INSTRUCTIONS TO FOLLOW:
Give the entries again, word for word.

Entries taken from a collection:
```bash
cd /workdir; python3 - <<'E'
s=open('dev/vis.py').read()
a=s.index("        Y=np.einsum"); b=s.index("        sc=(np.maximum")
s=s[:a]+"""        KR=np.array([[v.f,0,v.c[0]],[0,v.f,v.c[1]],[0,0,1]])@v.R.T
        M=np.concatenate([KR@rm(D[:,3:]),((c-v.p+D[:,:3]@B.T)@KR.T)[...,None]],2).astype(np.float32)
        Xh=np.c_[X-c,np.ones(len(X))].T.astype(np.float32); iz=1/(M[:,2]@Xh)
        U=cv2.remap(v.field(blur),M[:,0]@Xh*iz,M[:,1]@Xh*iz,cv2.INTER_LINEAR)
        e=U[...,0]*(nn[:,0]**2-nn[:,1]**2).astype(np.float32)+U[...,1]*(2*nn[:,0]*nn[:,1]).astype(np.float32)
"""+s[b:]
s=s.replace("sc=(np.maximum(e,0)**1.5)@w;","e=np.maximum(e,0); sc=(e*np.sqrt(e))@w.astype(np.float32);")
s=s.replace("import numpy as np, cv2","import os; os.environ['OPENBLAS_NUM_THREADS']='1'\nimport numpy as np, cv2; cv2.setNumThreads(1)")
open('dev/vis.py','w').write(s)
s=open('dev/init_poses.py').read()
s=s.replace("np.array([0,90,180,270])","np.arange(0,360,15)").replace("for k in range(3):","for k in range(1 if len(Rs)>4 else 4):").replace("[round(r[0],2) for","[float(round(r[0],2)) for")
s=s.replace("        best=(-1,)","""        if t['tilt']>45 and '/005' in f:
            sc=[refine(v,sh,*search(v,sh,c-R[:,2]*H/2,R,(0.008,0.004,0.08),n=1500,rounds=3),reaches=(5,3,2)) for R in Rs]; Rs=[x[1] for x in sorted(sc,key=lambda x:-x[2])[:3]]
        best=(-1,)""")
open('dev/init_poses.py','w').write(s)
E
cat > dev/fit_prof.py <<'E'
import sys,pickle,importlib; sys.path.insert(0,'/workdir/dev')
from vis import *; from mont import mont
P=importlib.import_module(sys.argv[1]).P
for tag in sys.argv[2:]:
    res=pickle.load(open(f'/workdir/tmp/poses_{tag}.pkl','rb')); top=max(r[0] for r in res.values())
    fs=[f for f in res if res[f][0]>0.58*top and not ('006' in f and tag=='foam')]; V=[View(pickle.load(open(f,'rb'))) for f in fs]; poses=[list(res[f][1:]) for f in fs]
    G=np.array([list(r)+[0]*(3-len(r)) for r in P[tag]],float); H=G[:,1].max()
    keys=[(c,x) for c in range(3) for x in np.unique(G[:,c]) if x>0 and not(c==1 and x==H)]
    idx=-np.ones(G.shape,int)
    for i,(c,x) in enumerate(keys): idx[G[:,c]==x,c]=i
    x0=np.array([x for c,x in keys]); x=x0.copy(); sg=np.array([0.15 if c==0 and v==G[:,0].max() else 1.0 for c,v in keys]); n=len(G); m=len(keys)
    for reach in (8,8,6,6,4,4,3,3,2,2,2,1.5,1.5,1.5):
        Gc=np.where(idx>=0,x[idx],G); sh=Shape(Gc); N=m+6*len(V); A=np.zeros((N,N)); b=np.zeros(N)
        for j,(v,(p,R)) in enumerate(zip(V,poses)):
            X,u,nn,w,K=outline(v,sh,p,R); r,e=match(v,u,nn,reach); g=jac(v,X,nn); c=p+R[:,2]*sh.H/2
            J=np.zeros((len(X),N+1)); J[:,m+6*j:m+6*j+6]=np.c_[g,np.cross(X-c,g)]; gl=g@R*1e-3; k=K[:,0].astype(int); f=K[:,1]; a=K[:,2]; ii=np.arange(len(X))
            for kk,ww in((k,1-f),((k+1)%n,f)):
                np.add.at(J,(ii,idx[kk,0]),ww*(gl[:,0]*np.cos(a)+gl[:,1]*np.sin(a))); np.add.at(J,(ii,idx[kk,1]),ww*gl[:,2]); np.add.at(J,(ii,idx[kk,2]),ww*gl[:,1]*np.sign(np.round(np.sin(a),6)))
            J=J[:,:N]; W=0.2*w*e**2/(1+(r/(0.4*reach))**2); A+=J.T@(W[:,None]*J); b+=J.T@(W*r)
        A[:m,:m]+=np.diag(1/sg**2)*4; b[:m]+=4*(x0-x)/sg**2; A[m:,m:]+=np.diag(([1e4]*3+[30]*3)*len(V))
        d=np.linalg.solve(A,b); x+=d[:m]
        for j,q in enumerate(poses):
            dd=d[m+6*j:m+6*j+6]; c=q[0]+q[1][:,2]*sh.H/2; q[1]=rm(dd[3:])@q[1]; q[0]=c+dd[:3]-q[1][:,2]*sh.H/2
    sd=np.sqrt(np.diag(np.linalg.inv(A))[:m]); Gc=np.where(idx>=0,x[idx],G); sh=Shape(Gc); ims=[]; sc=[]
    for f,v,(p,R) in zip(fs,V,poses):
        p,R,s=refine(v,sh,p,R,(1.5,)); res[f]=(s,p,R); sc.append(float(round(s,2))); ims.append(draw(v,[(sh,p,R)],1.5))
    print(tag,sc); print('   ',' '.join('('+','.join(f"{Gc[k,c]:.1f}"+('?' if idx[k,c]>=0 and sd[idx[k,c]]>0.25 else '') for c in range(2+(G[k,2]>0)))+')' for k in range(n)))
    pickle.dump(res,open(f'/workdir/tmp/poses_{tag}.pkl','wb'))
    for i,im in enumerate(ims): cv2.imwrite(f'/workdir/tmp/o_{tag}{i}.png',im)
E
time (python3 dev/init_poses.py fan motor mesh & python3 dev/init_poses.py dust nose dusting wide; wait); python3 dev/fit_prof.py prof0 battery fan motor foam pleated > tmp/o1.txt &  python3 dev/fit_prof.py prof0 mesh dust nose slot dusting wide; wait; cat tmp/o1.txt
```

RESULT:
```bash
cd /workdir; python3 - <<'E'
s=open('dev/vis.py').read()
a=s.index("        Y=np.einsum"); b=s.index("        sc=(np.maximum")
s=s[:a]+"""        KR=np.array([[v.f,0,v.c[0]],[0,v.f,v.c[1]],[0,0,1]])@v.R.T
        M=np.concatenate([KR@rm(D[:,3:]),((c-v.p+D[:,:3]@B.T)@KR.T)[...,None]],2).astype(np.float32)
        Xh=np.c_[X-c,np.ones(len(X))].T.astype(np.float32); iz=1/(M[:,2]@Xh)
        U=cv2.remap(v.field(blur),M[:,0]@Xh*iz,M[:,1]@Xh*iz,cv2.INTER_LINEAR)
        e=U[...,0]*(nn[:,0]**2-nn[:,1]**2).astype(np.float32)+U[...,1]*(2*nn[:,0]*nn[:,1]).astype(np.float32)
"""+s[b:]
s=s.replace("sc=(np.maximum(e,0)**1.5)@w;","e=np.maximum(e,0); sc=(e*np.sqrt(e))@w.astype(np.float32);")
s=s.replace("import numpy as np, cv2","import os; os.environ['OPENBLAS_NUM_THREADS']='1'\nimport numpy as np, cv2; cv2.setNumThreads(1)")
open('dev/vis.py','w').write(s)
s=open('dev/init_poses.py').read()
s=s.replace("np.array([0,90,180,270])","np.arange(0,360,15)").replace("for k in range(3):","for k in range(1 if len(Rs)>4 else 4):").replace("[round(r[0],2) for","[float(round(r[0],2)) for")
s=s.replace("        best=(-1,)","""        if t['tilt']>45 and '/005' in f:
            sc=[refine(v,sh,*search(v,sh,c-R[:,2]*H/2,R,(0.008,0.004,0.08),n=1500,rounds=3),reaches=(5,3,2)) for R in Rs]; Rs=[x[1] for x in sorted(sc,key=lambda x:-x[2])[:3]]
        best=(-1,)""")
open('dev/init_poses.py','w').write(s)
E
cat > dev/fit_prof.py <<'E'
import sys,pickle,importlib; sys.path.insert(0,'/workdir/dev')
from vis import *; from mont import mont
P=importlib.import_module(sys.argv[1]).P
for tag in sys.argv[2:]:
    res=pickle.load(open(f'/workdir/tmp/poses_{tag}.pkl','rb')); top=max(r[0] for r in res.values())
    fs=[f for f in res if res[f][0]>0.58*top and not ('006' in f and tag=='foam')]; V=[View(pickle.load(open(f,'rb'))) for f in fs]; poses=[list(res[f][1:]) for f in fs]
    G=np.array([list(r)+[0]*(3-len(r)) for r in P[tag]],float); H=G[:,1].max()
    keys=[(c,x) for c in range(3) for x in np.unique(G[:,c]) if x>0 and not(c==1 and x==H)]
    idx=-np.ones(G.shape,int)
    for i,(c,x) in enumerate(keys): idx[G[:,c]==x,c]=i
    x0=np.array([x for c,x in keys]); x=x0.copy(); sg=np.array([0.15 if c==0 and v==G[:,0].max() else 1.0 for c,v in keys]); n=len(G); m=len(keys)
    for reach in (8,8,6,6,4,4,3,3,2,2,2,1.5,1.5,1.5):
        Gc=np.where(idx>=0,x[idx],G); sh=Shape(Gc); N=m+6*len(V); A=np.zeros((N,N)); b=np.zeros(N)
        for j,(v,(p,R)) in enumerate(zip(V,poses)):
            X,u,nn,w,K=outline(v,sh,p,R); r,e=match(v,u,nn,reach); g=jac(v,X,nn); c=p+R[:,2]*sh.H/2
            J=np.zeros((len(X),N+1)); J[:,m+6*j:m+6*j+6]=np.c_[g,np.cross(X-c,g)]; gl=g@R*1e-3; k=K[:,0].astype(int); f=K[:,1]; a=K[:,2]; ii=np.arange(len(X))
            for kk,ww in((k,1-f),((k+1)%n,f)):
                np.add.at(J,(ii,idx[kk,0]),ww*(gl[:,0]*np.cos(a)+gl[:,1]*np.sin(a))); np.add.at(J,(ii,idx[kk,1]),ww*gl[:,2]); np.add.at(J,(ii,idx[kk,2]),ww*gl[:,1]*np.sign(np.round(np.sin(a),6)))
            J=J[:,:N]; W=0.2*w*e**2/(1+(r/(0.4*reach))**2); A+=J.T@(W[:,None]*J); b+=J.T@(W*r)
        A[:m,:m]+=np.diag(1/sg**2)*4; b[:m]+=4*(x0-x)/sg**2; A[m:,m:]+=np.diag(([1e4]*3+[30]*3)*len(V))
        d=np.linalg.solve(A,b); x+=d[:m]
        for j,q in enumerate(poses):
            dd=d[m+6*j:m+6*j+6]; c=q[0]+q[1][:,2]*sh.H/2; q[1]=rm(dd[3:])@q[1]; q[0]=c+dd[:3]-q[1][:,2]*sh.H/2
    sd=np.sqrt(np.diag(np.linalg.inv(A))[:m]); Gc=np.where(idx>=0,x[idx],G); sh=Shape(Gc); ims=[]; sc=[]
    for f,v,(p,R) in zip(fs,V,poses):
        p,R,s=refine(v,sh,p,R,(1.5,)); res[f]=(s,p,R); sc.append(float(round(s,2))); ims.append(draw(v,[(sh,p,R)],1.5))
    print(tag,sc); print('   ',' '.join('('+','.join(f"{Gc[k,c]:.1f}"+('?' if idx[k,c]>=0 and sd[idx[k,c]]>0.25 else '') for c in range(2+(G[k,2]>0)))+')' for k in range(n)))
    pickle.dump(res,open(f'/workdir/tmp/poses_{tag}.pkl','wb'))
    for i,im in enumerate(ims): cv2.imwrite(f'/workdir/tmp/o_{tag}{i}.png',im)
E
time (python3 dev/init_poses.py fan motor mesh & python3 dev/init_poses.py dust nose dusting wide; wait); python3 dev/fit_prof.py prof0 battery fan motor foam pleated > tmp/o1.txt &  python3 dev/fit_prof.py prof0 mesh dust nose slot dusting wide; wait; cat tmp/o1.txt
```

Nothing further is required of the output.